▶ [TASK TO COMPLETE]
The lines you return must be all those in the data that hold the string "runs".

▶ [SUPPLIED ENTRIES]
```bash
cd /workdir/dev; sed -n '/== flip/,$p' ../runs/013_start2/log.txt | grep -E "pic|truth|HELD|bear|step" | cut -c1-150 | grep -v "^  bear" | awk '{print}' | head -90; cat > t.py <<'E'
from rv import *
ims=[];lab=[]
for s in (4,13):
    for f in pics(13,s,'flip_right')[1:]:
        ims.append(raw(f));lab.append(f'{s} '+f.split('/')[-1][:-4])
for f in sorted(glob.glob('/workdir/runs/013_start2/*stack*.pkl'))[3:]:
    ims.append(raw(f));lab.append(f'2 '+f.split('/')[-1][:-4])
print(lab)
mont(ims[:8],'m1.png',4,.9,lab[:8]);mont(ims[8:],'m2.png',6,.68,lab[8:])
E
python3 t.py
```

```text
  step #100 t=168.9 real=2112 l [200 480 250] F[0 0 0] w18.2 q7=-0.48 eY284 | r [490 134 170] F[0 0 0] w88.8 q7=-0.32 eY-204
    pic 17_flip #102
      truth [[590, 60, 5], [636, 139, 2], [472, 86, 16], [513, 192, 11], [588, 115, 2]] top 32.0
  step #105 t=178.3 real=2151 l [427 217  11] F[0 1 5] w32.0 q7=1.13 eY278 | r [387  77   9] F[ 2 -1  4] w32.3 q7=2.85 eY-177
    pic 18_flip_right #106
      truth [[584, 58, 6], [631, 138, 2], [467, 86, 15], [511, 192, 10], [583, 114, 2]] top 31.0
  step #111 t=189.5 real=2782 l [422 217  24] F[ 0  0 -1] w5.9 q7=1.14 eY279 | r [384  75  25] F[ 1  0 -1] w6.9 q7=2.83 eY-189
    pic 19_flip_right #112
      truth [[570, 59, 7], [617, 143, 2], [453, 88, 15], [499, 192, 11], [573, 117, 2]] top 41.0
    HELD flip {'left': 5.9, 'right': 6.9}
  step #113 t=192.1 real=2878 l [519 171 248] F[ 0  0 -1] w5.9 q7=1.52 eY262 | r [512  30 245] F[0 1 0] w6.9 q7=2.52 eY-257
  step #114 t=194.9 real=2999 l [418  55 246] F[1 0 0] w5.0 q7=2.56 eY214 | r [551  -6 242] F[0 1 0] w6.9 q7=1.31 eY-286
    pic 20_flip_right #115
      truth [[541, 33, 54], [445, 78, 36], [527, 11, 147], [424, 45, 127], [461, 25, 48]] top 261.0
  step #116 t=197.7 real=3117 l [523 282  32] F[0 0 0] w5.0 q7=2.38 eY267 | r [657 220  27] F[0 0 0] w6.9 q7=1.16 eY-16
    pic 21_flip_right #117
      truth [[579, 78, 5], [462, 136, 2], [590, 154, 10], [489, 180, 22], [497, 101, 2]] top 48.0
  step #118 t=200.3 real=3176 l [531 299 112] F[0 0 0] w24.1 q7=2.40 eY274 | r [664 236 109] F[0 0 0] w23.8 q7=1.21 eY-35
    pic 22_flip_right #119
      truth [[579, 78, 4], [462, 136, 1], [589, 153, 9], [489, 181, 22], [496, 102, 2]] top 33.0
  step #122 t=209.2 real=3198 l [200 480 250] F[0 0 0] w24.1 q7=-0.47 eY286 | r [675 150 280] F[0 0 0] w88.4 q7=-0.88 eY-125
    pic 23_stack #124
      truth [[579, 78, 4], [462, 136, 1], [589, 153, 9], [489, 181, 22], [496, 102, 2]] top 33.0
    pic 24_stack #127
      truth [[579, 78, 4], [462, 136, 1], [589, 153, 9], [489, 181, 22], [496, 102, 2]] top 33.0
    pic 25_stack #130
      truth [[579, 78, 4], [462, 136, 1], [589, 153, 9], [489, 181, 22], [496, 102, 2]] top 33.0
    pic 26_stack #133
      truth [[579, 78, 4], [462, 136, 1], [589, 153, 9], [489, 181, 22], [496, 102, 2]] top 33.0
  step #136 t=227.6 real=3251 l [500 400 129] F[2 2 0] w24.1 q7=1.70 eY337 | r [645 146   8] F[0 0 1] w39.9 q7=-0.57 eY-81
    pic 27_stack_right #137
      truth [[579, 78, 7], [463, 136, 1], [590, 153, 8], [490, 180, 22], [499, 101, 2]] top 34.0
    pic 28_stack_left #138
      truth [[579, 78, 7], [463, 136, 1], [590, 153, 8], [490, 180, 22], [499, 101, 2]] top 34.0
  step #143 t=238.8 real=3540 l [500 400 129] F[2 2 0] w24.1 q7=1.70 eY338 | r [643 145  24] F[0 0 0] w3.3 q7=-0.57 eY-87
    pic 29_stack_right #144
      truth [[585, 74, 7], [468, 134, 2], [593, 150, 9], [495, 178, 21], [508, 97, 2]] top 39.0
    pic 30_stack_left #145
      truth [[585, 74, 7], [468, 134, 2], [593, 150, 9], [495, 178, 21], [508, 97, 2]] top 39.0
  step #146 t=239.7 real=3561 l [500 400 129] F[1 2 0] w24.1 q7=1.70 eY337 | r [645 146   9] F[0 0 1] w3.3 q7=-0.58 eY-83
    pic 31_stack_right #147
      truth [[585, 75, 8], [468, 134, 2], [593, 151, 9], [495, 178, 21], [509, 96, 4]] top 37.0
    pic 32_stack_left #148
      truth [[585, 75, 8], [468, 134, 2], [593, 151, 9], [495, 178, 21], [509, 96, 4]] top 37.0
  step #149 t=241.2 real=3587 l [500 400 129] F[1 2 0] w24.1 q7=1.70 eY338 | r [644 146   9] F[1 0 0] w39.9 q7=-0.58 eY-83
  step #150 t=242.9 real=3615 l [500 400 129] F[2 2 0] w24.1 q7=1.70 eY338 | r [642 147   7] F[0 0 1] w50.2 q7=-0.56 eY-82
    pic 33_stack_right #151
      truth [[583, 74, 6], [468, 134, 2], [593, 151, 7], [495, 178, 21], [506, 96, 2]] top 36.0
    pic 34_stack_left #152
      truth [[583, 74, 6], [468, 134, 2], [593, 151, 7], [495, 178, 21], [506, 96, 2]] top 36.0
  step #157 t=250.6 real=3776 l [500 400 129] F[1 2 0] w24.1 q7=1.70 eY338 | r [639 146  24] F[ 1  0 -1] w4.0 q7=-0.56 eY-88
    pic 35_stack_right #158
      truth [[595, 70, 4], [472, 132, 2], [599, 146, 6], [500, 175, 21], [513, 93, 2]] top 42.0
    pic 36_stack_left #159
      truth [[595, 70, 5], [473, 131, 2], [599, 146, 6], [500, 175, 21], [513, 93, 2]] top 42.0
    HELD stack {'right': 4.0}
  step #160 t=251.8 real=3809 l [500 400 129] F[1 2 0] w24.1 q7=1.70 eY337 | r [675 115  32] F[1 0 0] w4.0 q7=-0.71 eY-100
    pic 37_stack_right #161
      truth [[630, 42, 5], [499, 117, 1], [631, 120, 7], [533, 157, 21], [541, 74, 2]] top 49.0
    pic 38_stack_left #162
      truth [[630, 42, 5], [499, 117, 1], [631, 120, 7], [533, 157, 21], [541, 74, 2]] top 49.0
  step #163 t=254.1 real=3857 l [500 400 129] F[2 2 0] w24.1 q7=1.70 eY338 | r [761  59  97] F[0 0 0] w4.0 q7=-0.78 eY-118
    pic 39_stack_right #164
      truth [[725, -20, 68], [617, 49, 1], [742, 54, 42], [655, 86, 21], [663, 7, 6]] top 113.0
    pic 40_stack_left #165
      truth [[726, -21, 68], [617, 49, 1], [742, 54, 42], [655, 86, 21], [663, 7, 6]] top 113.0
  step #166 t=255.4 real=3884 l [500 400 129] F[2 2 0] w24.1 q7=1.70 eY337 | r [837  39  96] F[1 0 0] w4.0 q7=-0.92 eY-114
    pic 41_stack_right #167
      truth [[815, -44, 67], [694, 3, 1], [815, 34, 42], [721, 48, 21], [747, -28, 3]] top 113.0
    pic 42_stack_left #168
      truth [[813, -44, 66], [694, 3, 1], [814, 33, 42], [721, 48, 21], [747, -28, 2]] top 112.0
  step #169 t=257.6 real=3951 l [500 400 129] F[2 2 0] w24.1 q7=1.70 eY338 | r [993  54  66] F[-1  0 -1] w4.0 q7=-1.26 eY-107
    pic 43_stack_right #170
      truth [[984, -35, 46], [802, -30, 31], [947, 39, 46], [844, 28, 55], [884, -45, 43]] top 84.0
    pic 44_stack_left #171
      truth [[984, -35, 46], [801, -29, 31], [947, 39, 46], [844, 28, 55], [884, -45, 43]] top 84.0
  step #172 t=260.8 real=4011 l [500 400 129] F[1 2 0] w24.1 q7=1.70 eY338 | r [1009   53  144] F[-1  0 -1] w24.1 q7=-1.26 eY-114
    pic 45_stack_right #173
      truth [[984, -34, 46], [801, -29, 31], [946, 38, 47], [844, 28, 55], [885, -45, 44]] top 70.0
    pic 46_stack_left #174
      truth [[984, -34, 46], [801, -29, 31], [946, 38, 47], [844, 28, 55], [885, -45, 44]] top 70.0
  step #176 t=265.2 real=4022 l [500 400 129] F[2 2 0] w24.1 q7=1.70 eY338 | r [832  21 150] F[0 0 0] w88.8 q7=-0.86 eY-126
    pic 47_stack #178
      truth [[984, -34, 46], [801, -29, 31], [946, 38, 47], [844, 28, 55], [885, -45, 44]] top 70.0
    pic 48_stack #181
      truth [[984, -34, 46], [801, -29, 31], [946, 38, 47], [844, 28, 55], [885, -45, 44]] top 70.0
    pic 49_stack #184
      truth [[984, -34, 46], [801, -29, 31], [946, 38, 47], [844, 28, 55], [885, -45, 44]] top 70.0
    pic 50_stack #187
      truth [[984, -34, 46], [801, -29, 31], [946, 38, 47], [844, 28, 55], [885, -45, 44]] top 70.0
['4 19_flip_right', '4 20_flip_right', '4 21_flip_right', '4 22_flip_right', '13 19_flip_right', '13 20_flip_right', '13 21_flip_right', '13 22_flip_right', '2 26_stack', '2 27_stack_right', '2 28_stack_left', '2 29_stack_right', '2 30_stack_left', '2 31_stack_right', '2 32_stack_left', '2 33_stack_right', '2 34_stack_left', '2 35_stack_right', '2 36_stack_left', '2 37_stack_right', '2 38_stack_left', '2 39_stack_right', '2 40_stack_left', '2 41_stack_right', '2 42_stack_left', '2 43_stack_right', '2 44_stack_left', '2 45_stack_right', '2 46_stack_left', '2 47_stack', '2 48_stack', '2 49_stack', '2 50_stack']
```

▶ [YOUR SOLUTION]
cd /workdir/dev; sed -n '/== flip/,$p' ../runs/013_start2/log.txt | grep -E "pic|truth|HELD|bear|step" | cut -c1-150 | grep -v "^  bear" | awk '{print}' | head -90; cat > t.py <<'E'
for f in sorted(glob.glob('/workdir/runs/013_start2/*stack*.pkl'))[3:]:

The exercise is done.